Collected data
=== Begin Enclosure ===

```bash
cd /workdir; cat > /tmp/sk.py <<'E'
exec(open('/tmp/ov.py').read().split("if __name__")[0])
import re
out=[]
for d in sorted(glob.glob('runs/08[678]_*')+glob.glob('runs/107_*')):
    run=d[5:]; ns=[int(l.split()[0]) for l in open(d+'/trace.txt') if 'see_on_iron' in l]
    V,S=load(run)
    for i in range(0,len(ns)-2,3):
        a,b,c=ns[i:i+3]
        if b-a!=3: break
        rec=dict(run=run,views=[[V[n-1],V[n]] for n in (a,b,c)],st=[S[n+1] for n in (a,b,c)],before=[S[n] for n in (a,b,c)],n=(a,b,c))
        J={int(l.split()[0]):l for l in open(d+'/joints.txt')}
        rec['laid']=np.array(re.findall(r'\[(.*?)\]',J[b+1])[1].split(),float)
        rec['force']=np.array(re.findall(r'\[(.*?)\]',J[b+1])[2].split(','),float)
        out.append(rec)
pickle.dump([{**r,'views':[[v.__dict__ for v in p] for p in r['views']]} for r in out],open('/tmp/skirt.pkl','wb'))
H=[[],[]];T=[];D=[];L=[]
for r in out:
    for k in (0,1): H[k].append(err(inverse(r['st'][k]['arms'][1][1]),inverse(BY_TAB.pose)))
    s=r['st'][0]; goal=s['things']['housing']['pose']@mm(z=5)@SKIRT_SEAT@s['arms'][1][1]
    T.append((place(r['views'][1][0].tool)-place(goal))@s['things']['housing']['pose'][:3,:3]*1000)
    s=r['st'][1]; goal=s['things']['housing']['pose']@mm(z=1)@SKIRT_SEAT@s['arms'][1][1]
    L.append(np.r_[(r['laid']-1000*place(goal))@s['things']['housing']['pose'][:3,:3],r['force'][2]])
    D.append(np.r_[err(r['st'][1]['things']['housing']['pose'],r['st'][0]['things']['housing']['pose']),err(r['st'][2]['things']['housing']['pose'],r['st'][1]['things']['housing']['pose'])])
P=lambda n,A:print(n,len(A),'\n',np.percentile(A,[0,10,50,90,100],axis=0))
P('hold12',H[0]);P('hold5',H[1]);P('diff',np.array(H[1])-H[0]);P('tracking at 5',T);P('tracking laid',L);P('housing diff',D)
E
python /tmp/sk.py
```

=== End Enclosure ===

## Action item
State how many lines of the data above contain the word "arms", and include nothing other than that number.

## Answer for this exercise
3